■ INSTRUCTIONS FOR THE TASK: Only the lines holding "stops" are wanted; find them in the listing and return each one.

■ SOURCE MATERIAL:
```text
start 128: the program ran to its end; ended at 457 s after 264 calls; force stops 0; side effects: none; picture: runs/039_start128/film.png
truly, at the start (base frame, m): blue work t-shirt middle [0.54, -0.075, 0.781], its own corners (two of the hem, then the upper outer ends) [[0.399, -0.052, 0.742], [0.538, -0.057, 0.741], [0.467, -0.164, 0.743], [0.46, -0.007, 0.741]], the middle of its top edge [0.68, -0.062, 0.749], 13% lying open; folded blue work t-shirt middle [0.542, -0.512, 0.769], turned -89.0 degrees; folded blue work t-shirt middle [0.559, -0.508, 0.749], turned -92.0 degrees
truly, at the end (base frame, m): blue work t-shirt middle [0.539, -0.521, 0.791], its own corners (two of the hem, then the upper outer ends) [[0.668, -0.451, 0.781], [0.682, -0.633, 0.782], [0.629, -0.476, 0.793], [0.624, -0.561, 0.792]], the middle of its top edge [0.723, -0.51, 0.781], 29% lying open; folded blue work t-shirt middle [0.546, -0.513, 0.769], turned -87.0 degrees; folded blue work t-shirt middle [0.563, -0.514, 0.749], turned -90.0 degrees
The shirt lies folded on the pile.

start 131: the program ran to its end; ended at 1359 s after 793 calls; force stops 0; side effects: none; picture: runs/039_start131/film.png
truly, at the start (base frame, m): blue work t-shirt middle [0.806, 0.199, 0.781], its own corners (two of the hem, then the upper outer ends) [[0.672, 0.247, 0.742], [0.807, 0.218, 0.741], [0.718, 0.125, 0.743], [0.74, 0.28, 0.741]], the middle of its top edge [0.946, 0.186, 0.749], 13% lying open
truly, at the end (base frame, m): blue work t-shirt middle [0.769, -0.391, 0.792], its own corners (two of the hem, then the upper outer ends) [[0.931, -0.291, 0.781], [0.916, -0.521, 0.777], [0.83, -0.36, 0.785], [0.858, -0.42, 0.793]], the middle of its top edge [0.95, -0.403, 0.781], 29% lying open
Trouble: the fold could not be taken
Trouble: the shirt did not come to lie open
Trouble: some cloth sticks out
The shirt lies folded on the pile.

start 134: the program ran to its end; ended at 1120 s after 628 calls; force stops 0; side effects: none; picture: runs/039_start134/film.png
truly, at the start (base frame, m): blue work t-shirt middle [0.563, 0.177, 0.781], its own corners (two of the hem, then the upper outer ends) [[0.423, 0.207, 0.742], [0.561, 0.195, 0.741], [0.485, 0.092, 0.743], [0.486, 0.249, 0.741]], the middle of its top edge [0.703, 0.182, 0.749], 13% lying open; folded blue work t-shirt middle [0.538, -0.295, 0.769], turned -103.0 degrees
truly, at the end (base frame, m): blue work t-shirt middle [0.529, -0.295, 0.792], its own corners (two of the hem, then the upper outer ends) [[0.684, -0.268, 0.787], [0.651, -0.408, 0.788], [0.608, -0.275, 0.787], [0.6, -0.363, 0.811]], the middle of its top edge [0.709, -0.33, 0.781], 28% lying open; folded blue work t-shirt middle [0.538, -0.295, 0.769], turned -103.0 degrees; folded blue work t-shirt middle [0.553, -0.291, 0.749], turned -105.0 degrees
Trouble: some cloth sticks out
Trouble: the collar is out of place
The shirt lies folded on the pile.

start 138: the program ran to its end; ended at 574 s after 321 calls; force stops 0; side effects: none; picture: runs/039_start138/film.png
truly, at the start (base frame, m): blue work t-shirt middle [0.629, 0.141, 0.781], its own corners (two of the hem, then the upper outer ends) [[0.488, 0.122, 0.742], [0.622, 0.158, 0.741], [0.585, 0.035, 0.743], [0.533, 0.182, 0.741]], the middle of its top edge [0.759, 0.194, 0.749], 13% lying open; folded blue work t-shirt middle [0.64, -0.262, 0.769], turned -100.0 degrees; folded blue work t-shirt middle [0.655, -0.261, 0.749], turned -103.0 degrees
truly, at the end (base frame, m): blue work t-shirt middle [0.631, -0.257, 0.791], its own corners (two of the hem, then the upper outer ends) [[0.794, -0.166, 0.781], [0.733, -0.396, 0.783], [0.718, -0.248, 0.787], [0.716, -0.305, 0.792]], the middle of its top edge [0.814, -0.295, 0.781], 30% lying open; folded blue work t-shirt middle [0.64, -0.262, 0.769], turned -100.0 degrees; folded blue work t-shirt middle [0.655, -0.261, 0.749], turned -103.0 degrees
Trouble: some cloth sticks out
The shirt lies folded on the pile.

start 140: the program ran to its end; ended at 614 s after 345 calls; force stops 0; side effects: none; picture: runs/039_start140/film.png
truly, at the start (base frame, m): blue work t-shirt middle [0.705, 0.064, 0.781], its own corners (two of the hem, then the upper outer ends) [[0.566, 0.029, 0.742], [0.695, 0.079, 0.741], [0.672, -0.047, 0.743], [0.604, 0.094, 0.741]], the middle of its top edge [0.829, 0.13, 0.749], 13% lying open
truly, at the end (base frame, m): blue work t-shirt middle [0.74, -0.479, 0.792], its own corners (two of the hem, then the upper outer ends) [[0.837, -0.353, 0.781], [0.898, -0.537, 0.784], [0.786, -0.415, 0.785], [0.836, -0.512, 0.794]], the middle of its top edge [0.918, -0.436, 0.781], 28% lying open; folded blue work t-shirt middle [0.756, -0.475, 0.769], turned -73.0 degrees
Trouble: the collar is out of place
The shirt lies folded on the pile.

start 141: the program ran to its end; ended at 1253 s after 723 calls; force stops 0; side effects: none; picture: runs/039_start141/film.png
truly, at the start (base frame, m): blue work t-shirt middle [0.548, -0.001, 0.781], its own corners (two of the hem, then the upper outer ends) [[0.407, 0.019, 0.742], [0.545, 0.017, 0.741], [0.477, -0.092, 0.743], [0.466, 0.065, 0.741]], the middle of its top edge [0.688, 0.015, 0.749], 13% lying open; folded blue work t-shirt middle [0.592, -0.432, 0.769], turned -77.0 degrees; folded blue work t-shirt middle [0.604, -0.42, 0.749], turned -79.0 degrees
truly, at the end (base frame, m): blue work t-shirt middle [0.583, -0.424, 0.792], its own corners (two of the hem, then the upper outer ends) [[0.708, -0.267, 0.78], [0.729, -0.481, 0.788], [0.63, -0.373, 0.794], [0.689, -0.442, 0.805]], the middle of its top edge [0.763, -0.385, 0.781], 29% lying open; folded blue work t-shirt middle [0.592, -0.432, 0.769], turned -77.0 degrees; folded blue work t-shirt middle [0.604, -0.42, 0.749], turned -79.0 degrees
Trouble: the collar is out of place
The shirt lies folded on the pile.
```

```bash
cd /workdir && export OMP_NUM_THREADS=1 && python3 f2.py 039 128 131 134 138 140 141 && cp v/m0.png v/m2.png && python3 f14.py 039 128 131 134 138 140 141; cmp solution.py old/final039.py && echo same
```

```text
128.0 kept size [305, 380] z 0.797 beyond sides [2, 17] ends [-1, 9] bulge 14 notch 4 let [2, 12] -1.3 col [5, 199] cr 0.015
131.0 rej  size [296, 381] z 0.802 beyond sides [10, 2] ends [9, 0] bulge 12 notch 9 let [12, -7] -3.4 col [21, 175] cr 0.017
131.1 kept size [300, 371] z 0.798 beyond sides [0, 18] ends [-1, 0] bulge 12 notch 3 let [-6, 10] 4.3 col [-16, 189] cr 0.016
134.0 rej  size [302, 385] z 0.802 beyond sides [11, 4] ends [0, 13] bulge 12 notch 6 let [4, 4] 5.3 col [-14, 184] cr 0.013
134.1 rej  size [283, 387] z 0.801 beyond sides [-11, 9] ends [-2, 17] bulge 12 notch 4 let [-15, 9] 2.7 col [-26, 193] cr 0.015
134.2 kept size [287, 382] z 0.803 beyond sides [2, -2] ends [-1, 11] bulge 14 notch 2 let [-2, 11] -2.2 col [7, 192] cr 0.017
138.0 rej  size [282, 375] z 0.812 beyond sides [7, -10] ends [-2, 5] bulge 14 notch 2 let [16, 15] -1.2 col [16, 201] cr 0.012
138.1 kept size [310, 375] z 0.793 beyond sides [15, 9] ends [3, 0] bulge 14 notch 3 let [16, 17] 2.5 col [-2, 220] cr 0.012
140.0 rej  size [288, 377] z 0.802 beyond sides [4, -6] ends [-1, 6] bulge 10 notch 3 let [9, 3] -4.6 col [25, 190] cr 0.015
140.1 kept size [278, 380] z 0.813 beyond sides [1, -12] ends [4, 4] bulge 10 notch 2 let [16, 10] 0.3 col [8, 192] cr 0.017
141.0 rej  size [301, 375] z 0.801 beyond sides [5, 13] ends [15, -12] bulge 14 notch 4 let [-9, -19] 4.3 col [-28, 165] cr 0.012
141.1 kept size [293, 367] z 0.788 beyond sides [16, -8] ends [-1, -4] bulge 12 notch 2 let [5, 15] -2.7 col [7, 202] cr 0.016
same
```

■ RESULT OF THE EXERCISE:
start 128: the program ran to its end; ended at 457 s after 264 calls; force stops 0; side effects: none; picture: runs/039_start128/film.png
start 131: the program ran to its end; ended at 1359 s after 793 calls; force stops 0; side effects: none; picture: runs/039_start131/film.png
start 134: the program ran to its end; ended at 1120 s after 628 calls; force stops 0; side effects: none; picture: runs/039_start134/film.png
start 138: the program ran to its end; ended at 574 s after 321 calls; force stops 0; side effects: none; picture: runs/039_start138/film.png
start 140: the program ran to its end; ended at 614 s after 345 calls; force stops 0; side effects: none; picture: runs/039_start140/film.png
start 141: the program ran to its end; ended at 1253 s after 723 calls; force stops 0; side effects: none; picture: runs/039_start141/film.png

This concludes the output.